A short mitochondrial gene signature predicts drug-resistance and treatment failure in ovarian cancer patients. Note that high expression of this Mito-Signature predicts treatment failure on Platins and Taxol, in ovarian cancer patients. These patients with serous ovarian cancer had at least 5-years of follow-up data. Reproduced with permission from [33].

Therefore, in the future, we propose that high-risk patients could be first identified at diagnosis, by the high expression of mitochondrial markers or “Mito-signatures” in their primary tumors [33,34]. Here, we define “Mito-signatures” as combinations of mitochondrial markers (mRNA levels) that can be used to more accurately predict clinical outcome in patient populations.

Then, these patients could be also treated with existing FDA-approved antibiotics or novel mitochondrial therapeutics, as an add-on to conventional anti-cancer therapy [33,34].

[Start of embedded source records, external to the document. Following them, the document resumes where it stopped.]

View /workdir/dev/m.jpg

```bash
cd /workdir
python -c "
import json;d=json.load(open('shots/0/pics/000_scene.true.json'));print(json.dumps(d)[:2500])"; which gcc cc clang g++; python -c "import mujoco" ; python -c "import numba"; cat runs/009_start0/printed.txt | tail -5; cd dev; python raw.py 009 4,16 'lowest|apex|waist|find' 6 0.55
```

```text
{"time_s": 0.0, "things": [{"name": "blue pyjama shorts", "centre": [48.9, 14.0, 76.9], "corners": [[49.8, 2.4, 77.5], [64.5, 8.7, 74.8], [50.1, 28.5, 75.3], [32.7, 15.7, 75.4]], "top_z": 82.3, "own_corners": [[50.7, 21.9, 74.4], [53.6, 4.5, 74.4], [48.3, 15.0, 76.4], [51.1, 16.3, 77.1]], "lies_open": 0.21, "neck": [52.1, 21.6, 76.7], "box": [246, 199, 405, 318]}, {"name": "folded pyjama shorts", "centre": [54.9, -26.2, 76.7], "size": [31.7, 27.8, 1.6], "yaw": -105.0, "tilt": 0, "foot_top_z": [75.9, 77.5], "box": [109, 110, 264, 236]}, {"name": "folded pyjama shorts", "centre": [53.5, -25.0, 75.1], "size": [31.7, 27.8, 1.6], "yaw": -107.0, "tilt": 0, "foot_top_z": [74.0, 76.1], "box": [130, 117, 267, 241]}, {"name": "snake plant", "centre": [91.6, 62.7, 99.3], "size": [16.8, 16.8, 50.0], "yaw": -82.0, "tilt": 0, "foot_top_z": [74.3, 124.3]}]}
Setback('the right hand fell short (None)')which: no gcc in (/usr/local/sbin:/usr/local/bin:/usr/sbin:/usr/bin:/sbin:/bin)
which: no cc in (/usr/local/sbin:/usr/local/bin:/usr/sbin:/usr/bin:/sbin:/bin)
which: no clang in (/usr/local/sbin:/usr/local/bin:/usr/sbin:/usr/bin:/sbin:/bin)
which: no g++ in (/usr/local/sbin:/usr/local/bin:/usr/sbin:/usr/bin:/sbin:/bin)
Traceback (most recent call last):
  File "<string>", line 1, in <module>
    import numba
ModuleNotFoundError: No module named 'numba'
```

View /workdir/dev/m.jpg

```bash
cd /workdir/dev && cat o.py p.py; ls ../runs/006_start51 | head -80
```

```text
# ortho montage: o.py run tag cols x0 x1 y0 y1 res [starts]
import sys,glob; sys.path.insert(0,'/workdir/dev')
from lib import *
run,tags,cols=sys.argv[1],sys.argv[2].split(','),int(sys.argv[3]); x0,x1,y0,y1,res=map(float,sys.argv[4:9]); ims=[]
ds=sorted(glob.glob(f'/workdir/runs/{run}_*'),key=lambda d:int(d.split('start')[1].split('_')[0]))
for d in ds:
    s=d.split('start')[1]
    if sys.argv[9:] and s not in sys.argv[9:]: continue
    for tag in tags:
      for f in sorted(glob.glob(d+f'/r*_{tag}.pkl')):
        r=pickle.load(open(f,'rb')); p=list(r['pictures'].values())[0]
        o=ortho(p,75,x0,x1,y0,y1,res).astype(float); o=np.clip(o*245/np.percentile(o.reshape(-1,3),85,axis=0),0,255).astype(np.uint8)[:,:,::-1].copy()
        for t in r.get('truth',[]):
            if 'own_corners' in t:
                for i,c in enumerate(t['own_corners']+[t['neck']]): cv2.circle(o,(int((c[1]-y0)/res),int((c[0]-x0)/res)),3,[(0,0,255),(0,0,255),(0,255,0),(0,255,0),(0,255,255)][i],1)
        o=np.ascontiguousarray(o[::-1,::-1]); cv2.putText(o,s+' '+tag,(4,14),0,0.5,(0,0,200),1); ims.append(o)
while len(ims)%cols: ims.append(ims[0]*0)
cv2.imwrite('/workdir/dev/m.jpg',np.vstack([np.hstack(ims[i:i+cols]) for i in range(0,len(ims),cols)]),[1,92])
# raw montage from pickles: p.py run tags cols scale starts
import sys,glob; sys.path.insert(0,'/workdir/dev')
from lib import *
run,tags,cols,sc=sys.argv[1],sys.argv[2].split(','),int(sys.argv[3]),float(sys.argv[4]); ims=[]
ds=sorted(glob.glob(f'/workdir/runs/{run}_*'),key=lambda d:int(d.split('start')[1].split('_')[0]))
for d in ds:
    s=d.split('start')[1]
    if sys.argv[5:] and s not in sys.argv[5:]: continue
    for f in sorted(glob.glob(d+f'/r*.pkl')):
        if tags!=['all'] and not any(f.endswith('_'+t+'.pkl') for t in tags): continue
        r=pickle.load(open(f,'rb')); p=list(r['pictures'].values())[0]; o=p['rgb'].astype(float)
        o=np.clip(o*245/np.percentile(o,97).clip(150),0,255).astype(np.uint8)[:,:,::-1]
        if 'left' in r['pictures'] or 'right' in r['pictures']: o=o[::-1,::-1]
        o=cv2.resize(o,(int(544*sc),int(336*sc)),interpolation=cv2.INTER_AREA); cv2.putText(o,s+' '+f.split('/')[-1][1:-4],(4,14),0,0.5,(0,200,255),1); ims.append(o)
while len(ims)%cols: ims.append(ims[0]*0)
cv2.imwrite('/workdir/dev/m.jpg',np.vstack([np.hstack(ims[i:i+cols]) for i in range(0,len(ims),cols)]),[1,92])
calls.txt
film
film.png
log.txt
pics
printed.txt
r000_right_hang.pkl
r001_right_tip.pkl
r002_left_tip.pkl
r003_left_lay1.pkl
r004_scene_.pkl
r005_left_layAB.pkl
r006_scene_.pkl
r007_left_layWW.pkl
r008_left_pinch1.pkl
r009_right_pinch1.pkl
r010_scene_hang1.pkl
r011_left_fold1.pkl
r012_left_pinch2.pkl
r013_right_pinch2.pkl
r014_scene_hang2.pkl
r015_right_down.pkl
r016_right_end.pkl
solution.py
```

Other advantages of anti-mitochondrial therapy with Doxycycline

Doxycycline shows many other interesting anti-cancer properties that should be further explored. For example, Doxycycline behaves as a radio-sensitizer, making CSCs approximately 3 to 5 times more sensitive to radiation treatment [36]. In addition, Doxycycline effectively targets hypoxic CSCs and overcomes Paclitaxel-resistance, under conditions of hypoxia; this may have important implications for achieving more effective anti-angiogenic therapy [37]. Finally, Doxycycline appears to be effective as a mutation-independent approach for targeting CSCs, as it inhibits both activated H-Ras (G12V) and c-Myc oncogenes, as well as other environmental oncogenic stimuli (mitochondrial oxidative stress/ROS), via the specific targeting of mitochondrial biogenesis [38].

Conclusions

In conclusion, we propose a new, integrated, multi-disciplinary, medical oncology platform to target cancer stem cells (CSCs), in most cancer types. This new mitochondrial oncology platform, known as MITO-ONC-RX, consists of both therapeutic and diagnostic modalities (Figure 12). As increased mitochondrial biogenesis and OXPHOS are key characteristics of CSCs, we propose to target metabolism in CSCs, using FDA drug repurposing and/or new first-in-class therapeutics, such as the i) Mitoriboscins, the ii) Mitoketoscins and the iii) Mitoflavoscins, as well as iv) TPP-based compounds. In this context, we have also discovered a series of mitochondrial markers (companion diagnostics) for identifying and selecting the high-risk cancer patient population that is most likely to benefit from anti-mitochondrial therapy.

Figure 12.

A mitochondrial-based oncology platform for cancer therapy: MITO-ONC-RX. This oncology platform would consist of two basic components: i) Mito-therapeutics and ii) Mito-diagnostics. These components could then be tailored and optimized, for a given cancer type.

The essential role of mitochondria in the propagation of CSCs has now been confirmed and extended by other laboratories, in London and at MD Anderson Cancer Center, as well as other institutions (See references #2 and #39, for specific citations). In further support of this notion, please see the following articles for further reading on the subject [39-45].